Major shifts in crypto capital allocation are emerging as the market heads toward 2026, with new focus areas overtaking past trends. Investors are now channeling funds to sectors with tangible revenue, strong user demand, and proven product-market fit, rather than following a single narrative. Four segments—real-world assets, perpetual decentralized exchanges, prediction markets, and decentralized AI—are drawing the most attention this cycle.
Real-world assets spark $29.4B growth onchain
Real-world assets (RWAs), formerly a niche, have become a core part of the blockchain ecosystem. This segment brings new types of collateral to decentralized finance, supported by external cash flows. Data shows RWAs excluding stablecoins have reached $29.4 billion onchain, with tokenized treasuries expanding 18% month-over-month to $13.6 billion. Tokenized equities have also climbed above $1.2 billion, signaling rising adoption of off-chain financial instruments on blockchain.
The most notable trend is RWA collateral increasingly flowing into DeFi leverage and lending protocols, turning traditional assets into productive crypto instruments. Protocols such as Centrifuge (CFG) and Ondo Finance (ONDO) are positioned as direct beneficiaries, offering new DeFi structures backed by real-world value.
Based on analyst commentary, this sector’s expansion marks a shift from speculative assets toward income-generating products that mirror traditional financial vehicles.
Perpetual DEXs and prediction markets accelerate
Perpetual decentralized exchanges (perp DEXs) have seen rapid growth, becoming the main venue for on-chain trading activity. Hyperliquid’s HIP-3 protocol stands out in this space, reaching $2.38 billion in open interest—a 580% increase over the past year. In Q1 alone, perpetuals tied to traditional finance grew 188% on Hyperliquid, illustrating rising demand for on-chain derivatives linked to mainstream financial products.
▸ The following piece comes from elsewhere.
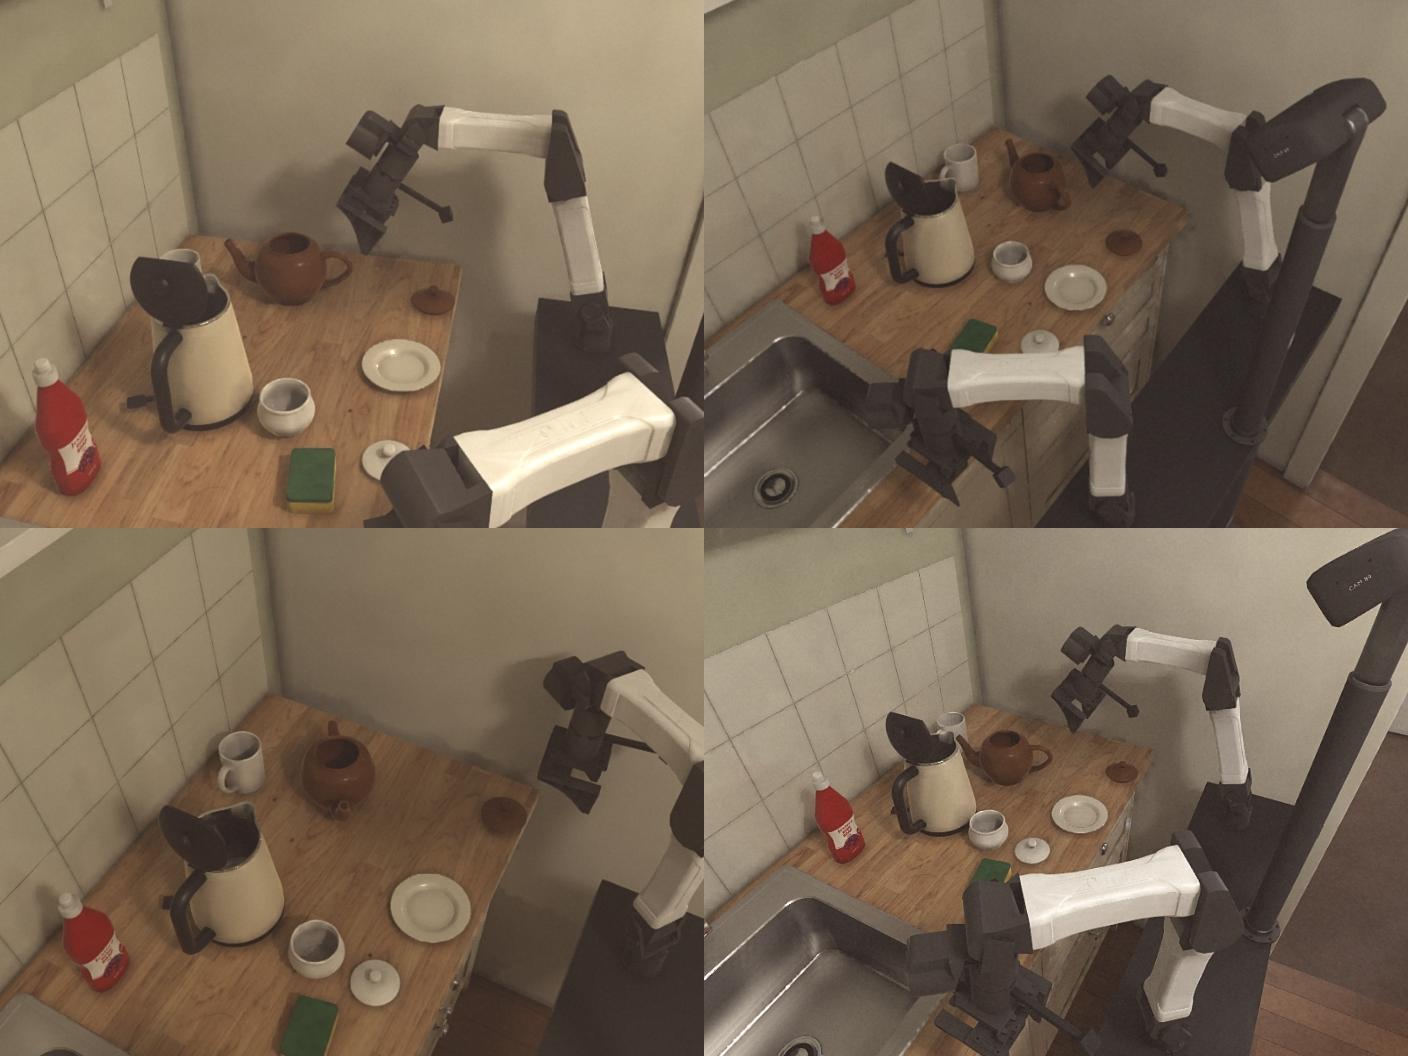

HYPE, a token on this platform, captures a significant portion of perpetual trading, but traders continue to use other venues for hedging and arbitrage. This distributed liquidity leaves space for new contenders to emerge alongside the sector leader.
Prediction market volumes have jumped well beyond predictions. Blockchain-based markets Kalshi and Polymarket recorded $23.6 billion in combined trading volume during March, both achieving all-time highs for two months running. This signals rising user interest in speculating on real-world events using crypto-native infrastructure.
New projects are also building automated prediction markets on top of margin trading layers, aiming for more permissionless and composable market mechanisms. Analysts expect ongoing innovation will favor infrastructure and specialized oracles, though only the most defensible platforms are likely to maintain traction.
Decentralized AI draws $43M quarterly revenue
Decentralized artificial intelligence is gaining ground as investors search for sectors beyond traditional blockchain narratives. The TAO network, at the center of this movement, is an open protocol for AI computation and decentralized machine learning. With 128 active subnets, TAO reported $43 million in revenue in the first quarter of 2026, and 70% of its supply staked. Grayscale, a major digital asset investment firm, has increased TAO’s allocation in its AI fund to 43%, highlighting institutional interest.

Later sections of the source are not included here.